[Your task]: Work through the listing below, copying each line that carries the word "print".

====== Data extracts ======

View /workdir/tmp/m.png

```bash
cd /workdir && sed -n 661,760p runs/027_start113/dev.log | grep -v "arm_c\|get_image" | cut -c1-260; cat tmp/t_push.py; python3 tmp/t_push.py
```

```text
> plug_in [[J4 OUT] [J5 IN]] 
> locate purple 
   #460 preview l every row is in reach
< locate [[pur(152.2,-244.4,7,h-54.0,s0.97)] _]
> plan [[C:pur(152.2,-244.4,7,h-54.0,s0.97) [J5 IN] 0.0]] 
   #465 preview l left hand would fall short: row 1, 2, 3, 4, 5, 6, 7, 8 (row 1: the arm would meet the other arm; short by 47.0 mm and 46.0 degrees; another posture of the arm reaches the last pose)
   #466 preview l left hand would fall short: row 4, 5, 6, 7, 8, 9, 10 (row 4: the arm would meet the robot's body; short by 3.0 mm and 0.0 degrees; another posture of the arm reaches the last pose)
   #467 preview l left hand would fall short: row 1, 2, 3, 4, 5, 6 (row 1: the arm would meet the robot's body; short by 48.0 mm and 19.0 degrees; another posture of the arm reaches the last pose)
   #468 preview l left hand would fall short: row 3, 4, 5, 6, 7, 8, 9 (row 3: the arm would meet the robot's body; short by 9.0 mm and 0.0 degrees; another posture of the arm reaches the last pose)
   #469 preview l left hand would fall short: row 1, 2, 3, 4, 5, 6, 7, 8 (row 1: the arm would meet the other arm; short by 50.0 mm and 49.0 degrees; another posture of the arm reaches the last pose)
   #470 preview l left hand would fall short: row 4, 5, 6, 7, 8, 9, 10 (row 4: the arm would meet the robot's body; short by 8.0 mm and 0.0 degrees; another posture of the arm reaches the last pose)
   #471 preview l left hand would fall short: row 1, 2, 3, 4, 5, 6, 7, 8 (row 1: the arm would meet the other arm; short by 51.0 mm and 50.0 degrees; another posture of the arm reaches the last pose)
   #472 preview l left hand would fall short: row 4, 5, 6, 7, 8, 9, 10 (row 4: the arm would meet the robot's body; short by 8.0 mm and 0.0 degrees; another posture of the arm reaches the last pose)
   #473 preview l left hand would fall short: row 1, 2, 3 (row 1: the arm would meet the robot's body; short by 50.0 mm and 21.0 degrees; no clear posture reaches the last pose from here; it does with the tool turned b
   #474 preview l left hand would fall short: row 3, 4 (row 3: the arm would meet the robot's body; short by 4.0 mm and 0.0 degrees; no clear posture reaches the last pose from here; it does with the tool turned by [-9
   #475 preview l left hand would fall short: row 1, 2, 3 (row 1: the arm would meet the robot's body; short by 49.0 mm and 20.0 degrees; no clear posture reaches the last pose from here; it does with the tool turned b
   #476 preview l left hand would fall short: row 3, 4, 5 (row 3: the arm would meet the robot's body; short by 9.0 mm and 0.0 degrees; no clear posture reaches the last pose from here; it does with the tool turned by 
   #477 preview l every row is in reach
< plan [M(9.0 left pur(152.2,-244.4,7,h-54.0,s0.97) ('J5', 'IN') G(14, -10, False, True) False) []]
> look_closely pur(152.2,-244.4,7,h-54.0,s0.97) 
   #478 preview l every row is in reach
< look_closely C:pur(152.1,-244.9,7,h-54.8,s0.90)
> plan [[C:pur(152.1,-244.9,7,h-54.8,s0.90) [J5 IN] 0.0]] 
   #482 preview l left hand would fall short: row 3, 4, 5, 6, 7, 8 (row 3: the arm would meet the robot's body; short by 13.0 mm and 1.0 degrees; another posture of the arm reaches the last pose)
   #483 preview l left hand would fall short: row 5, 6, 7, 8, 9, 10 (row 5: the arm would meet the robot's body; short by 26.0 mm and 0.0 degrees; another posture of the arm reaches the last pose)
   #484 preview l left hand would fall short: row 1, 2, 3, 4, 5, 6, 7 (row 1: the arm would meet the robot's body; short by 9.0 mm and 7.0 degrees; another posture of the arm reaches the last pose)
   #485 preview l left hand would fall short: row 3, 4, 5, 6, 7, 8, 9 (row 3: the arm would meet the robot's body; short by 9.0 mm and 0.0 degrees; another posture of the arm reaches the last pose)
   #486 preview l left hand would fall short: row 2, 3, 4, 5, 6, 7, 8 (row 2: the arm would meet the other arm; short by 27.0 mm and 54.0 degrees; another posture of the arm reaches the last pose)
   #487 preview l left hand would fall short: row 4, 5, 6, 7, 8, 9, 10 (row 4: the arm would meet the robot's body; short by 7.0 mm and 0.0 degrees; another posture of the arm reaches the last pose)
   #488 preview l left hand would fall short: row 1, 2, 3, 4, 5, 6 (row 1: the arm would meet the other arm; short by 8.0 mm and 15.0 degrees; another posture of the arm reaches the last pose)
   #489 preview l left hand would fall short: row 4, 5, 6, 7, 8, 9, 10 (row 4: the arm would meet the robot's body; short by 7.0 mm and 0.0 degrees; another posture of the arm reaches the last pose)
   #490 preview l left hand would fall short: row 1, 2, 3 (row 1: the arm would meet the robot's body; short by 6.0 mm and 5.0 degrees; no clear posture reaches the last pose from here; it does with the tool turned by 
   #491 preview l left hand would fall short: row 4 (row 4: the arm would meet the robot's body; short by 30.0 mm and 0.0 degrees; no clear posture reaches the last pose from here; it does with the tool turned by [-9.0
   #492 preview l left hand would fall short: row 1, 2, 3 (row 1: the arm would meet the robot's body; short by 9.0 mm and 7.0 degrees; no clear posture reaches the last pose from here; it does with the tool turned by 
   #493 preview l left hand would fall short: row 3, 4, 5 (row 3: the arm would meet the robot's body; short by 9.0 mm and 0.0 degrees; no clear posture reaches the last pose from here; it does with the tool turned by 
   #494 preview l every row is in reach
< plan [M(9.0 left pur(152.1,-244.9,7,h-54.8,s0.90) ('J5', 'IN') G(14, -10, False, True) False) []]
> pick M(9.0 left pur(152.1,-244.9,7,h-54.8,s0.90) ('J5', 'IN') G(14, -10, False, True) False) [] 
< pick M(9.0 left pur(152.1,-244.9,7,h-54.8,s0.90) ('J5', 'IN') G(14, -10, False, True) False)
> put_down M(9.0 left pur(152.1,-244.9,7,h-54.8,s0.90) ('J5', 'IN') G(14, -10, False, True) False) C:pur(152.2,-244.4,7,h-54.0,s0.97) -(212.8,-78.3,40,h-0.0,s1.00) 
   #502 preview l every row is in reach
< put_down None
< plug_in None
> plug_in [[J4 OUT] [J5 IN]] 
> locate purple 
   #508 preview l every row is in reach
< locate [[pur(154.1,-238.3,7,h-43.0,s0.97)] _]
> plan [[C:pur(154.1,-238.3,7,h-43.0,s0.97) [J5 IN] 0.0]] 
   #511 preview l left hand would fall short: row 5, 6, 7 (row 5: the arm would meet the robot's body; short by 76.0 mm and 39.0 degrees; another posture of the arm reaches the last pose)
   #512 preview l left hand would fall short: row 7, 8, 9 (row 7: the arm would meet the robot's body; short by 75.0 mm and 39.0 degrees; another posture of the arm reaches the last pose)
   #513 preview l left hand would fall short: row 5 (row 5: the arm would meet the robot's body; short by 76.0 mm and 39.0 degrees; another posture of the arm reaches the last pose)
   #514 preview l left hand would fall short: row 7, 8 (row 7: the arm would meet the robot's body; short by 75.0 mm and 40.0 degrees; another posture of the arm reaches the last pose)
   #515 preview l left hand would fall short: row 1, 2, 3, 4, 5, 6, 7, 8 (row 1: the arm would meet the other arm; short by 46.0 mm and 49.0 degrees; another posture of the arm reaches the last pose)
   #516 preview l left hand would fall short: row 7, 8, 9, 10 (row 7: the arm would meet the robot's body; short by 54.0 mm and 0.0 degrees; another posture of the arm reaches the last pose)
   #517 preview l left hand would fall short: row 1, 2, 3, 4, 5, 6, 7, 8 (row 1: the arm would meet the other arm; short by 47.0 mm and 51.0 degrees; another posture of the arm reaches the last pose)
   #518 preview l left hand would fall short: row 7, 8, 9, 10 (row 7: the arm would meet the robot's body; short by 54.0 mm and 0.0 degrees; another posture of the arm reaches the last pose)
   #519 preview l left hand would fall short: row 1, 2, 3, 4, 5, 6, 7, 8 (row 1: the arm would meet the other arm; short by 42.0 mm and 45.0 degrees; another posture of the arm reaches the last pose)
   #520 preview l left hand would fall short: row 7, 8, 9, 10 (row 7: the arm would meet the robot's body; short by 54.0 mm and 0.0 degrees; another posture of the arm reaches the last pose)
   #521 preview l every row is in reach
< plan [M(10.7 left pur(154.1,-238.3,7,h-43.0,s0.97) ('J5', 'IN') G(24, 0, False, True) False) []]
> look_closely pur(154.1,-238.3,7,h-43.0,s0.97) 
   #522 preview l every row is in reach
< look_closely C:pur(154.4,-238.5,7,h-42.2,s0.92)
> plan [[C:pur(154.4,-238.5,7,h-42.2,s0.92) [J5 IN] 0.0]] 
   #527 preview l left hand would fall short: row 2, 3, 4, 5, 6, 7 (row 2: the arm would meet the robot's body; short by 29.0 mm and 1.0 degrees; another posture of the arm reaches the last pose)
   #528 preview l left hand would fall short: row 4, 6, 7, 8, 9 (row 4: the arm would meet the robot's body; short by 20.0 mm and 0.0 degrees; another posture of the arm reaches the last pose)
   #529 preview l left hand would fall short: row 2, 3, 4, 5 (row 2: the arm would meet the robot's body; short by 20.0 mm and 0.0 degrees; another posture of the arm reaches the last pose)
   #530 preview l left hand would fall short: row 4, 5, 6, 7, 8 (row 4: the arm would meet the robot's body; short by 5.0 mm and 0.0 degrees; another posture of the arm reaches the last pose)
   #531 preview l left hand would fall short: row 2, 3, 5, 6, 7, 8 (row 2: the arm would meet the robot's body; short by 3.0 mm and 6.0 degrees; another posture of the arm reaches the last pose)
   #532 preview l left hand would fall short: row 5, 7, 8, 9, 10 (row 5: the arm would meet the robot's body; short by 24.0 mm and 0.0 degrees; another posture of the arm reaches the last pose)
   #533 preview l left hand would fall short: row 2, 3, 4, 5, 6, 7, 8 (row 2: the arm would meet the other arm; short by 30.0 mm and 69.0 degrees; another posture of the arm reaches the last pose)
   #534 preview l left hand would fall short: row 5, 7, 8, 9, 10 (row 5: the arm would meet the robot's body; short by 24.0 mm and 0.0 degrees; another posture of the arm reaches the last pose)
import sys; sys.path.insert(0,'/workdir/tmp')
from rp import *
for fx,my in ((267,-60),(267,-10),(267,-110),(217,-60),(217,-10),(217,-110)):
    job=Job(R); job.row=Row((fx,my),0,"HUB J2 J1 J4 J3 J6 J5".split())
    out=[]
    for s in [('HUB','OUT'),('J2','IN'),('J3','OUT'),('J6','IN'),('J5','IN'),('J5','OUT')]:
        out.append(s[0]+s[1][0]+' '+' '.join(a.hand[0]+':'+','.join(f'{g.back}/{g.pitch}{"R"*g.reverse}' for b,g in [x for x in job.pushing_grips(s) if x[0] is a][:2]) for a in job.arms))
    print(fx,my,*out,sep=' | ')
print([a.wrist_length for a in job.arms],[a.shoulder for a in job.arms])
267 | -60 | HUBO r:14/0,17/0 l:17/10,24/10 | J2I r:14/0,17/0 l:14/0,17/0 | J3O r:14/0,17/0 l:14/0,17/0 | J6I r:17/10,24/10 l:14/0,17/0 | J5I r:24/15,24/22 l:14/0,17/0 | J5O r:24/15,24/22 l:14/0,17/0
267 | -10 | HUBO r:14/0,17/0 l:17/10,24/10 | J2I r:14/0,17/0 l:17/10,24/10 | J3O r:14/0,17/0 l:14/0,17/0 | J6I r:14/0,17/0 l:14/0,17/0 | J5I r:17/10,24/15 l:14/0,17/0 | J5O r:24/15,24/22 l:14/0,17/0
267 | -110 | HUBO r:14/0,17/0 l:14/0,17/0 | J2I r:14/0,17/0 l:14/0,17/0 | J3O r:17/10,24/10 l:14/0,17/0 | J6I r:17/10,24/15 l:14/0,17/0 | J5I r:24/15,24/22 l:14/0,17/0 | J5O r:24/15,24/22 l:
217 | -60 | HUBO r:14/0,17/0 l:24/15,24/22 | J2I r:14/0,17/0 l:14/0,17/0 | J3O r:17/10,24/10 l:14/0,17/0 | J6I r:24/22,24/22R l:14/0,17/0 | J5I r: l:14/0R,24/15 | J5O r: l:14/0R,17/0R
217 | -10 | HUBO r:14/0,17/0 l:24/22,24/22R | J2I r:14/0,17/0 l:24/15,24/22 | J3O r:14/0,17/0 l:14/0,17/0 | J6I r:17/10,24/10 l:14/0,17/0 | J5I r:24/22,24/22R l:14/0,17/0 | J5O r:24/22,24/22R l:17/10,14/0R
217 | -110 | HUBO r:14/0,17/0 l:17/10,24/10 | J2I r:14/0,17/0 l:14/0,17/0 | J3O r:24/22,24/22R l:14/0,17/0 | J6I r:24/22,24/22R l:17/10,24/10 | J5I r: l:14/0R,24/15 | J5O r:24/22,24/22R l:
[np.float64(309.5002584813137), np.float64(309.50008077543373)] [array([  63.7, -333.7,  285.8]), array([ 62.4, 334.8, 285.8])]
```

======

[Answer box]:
    print(fx,my,*out,sep=' | ')
print([a.wrist_length for a in job.arms],[a.shoulder for a in job.arms])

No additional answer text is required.